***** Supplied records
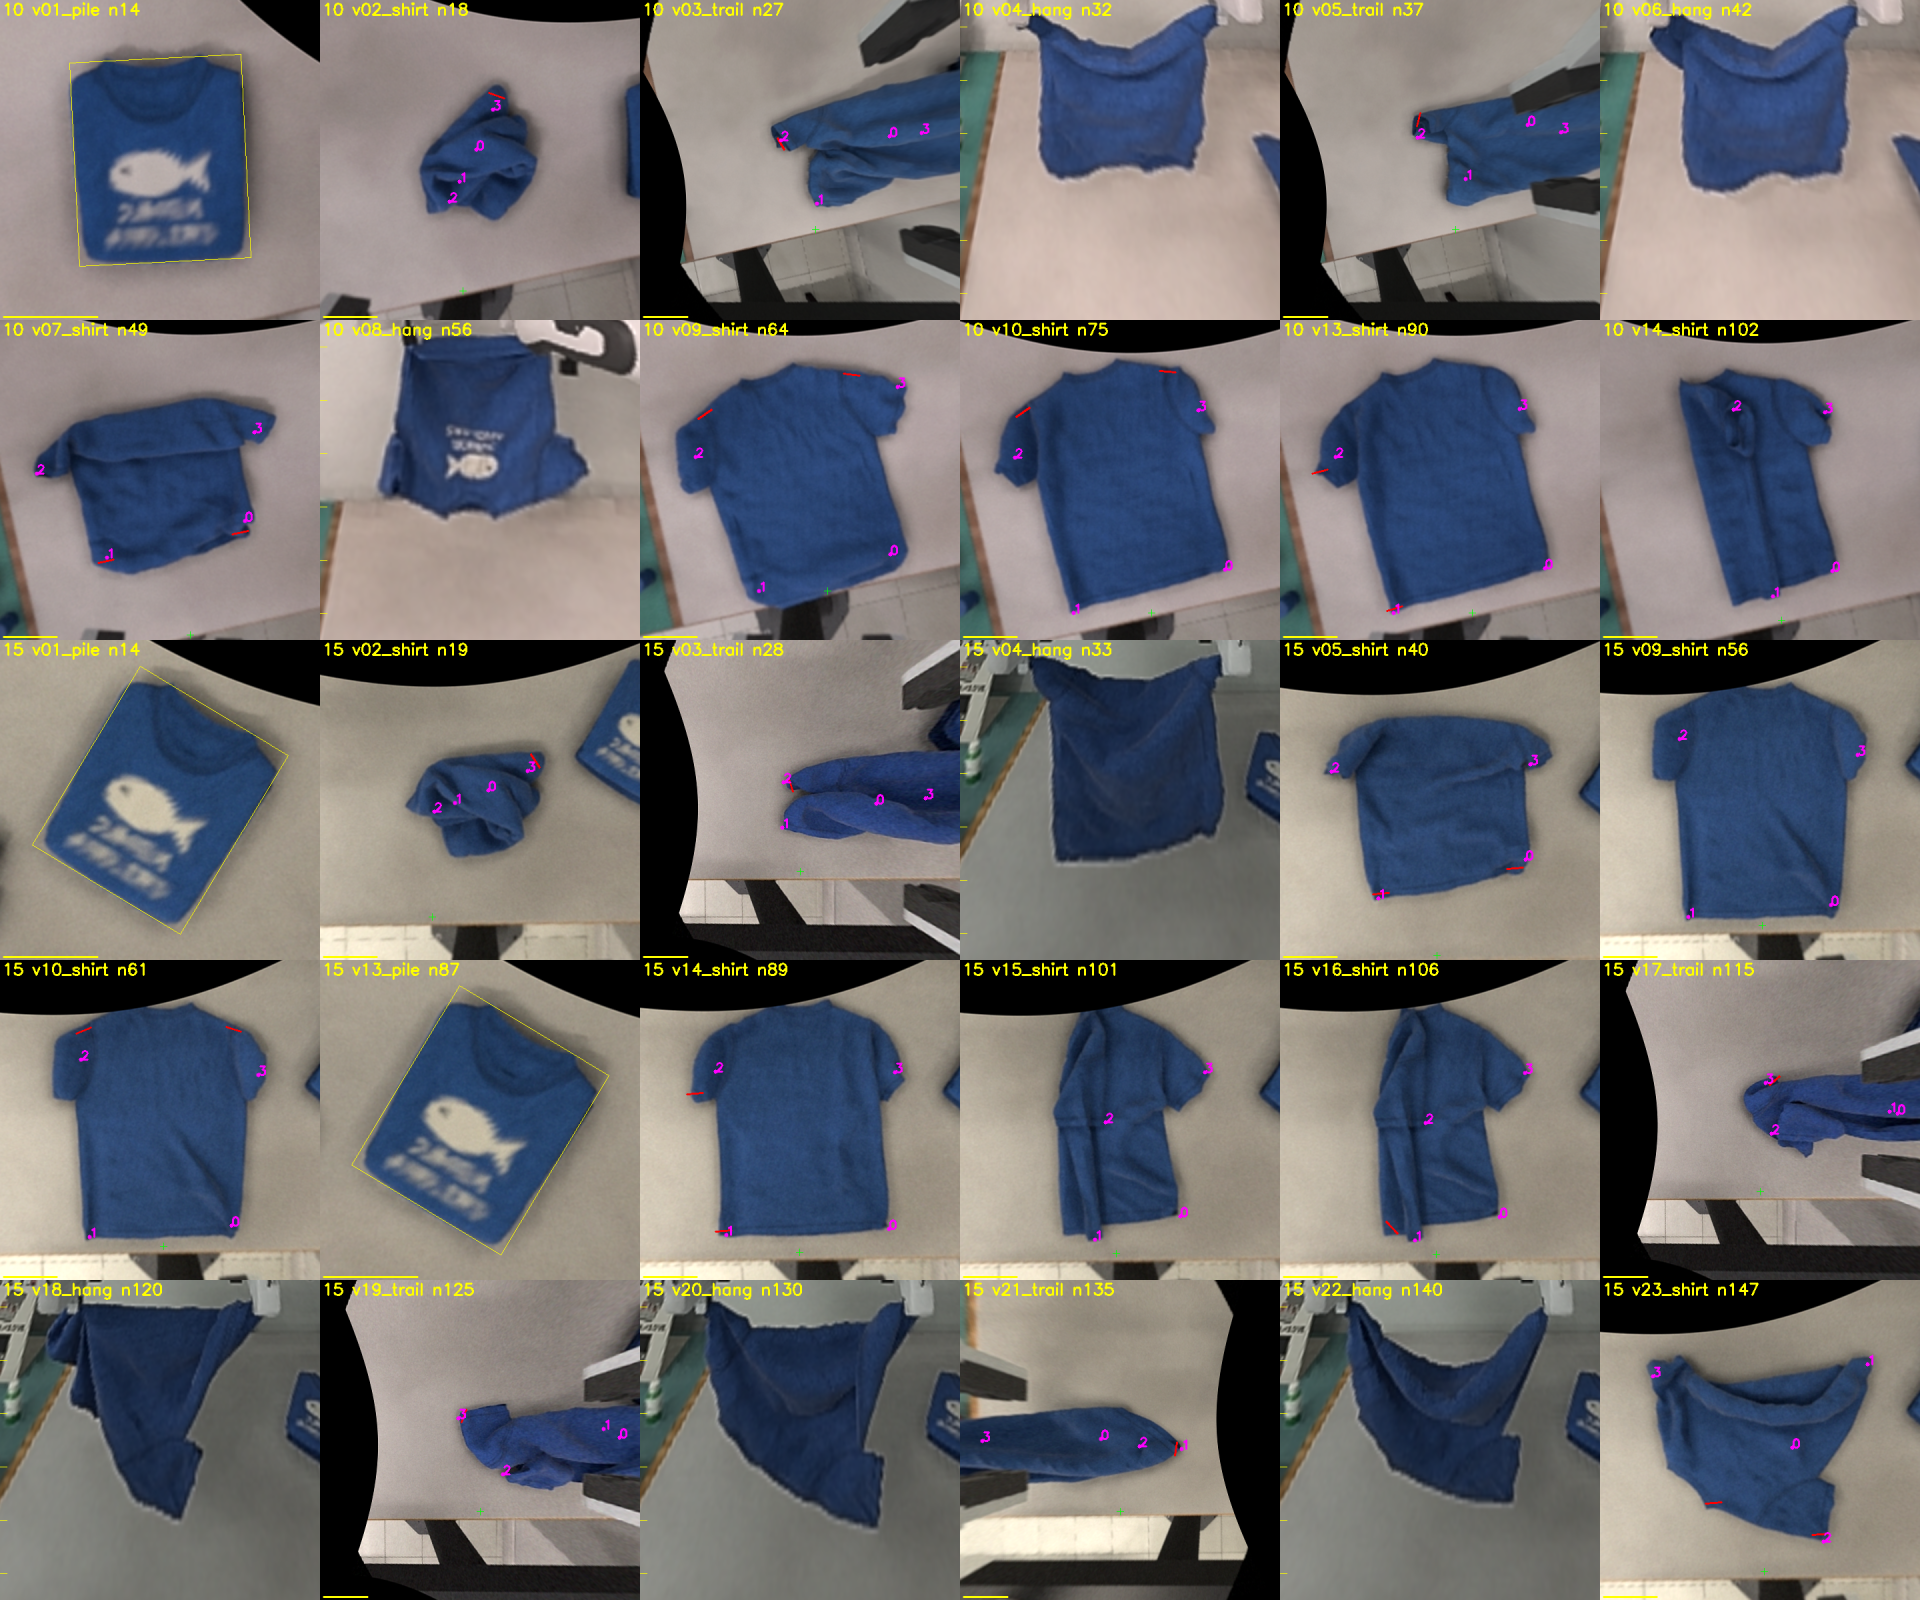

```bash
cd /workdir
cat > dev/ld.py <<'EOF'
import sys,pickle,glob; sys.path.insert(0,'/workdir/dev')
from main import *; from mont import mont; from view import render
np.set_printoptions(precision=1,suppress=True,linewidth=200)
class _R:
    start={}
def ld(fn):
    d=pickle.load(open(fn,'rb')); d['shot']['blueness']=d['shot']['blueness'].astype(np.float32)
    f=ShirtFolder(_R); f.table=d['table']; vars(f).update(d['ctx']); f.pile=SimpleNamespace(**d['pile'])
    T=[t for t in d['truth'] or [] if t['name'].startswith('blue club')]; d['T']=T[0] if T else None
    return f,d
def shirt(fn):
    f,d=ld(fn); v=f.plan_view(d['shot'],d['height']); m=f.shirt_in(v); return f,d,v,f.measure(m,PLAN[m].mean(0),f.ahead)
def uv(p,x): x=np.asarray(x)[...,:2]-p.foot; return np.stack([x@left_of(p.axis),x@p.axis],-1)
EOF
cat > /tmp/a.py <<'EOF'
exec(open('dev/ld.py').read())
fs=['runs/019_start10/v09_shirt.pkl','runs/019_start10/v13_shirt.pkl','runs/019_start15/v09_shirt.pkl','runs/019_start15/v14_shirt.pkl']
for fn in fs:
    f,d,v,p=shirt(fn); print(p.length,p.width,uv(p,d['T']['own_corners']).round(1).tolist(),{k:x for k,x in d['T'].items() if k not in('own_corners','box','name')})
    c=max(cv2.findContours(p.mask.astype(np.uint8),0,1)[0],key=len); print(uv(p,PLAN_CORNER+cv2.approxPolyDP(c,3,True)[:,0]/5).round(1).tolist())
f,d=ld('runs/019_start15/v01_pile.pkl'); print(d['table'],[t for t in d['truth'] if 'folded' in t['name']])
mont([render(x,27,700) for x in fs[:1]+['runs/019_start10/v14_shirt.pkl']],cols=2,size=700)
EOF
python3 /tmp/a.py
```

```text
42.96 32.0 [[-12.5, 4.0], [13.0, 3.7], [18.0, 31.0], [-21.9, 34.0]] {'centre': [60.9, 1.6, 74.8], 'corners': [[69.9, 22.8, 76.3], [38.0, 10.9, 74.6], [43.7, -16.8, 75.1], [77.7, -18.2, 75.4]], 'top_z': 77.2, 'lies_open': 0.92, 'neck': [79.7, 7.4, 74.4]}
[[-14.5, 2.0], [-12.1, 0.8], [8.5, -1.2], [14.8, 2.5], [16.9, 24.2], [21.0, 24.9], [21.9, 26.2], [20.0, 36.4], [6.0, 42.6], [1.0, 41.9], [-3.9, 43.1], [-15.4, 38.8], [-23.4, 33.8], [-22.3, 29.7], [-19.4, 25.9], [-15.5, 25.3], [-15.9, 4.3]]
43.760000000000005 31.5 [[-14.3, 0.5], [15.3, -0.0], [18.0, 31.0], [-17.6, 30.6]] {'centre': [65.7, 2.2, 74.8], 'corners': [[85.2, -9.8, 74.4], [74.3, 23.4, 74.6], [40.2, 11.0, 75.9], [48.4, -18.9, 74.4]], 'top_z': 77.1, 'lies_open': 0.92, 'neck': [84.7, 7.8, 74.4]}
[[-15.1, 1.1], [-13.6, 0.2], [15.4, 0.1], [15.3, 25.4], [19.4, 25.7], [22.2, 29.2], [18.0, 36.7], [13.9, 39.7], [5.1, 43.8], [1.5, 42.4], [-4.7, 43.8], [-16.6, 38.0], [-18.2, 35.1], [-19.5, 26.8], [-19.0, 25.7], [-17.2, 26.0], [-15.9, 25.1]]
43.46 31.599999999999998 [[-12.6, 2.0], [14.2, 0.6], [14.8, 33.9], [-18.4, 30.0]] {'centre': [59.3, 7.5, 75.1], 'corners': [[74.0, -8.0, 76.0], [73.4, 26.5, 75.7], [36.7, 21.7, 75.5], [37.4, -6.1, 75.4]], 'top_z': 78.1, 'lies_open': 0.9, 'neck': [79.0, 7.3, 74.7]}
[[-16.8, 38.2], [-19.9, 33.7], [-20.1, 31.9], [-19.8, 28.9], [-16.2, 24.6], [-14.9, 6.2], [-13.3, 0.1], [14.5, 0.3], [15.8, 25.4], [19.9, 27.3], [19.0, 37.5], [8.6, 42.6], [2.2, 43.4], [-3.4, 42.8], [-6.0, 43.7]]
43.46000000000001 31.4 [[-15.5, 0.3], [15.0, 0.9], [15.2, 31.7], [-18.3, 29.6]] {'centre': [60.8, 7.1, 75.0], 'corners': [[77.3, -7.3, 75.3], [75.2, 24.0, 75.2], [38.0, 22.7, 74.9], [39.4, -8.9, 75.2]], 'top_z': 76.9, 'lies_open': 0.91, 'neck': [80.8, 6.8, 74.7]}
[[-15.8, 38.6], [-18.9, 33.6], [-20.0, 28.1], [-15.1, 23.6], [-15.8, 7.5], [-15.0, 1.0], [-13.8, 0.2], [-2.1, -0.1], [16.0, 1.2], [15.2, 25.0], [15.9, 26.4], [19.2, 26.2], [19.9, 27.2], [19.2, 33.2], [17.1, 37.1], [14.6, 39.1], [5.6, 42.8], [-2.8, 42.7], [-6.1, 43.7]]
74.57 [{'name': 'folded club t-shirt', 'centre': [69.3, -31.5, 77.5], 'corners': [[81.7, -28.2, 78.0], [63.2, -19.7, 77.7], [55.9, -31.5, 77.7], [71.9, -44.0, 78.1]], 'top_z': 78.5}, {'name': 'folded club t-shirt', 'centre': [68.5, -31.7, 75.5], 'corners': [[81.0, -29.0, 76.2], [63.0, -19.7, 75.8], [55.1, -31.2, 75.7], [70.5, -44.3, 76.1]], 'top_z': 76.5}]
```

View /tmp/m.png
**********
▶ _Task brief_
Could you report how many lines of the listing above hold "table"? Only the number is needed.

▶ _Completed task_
2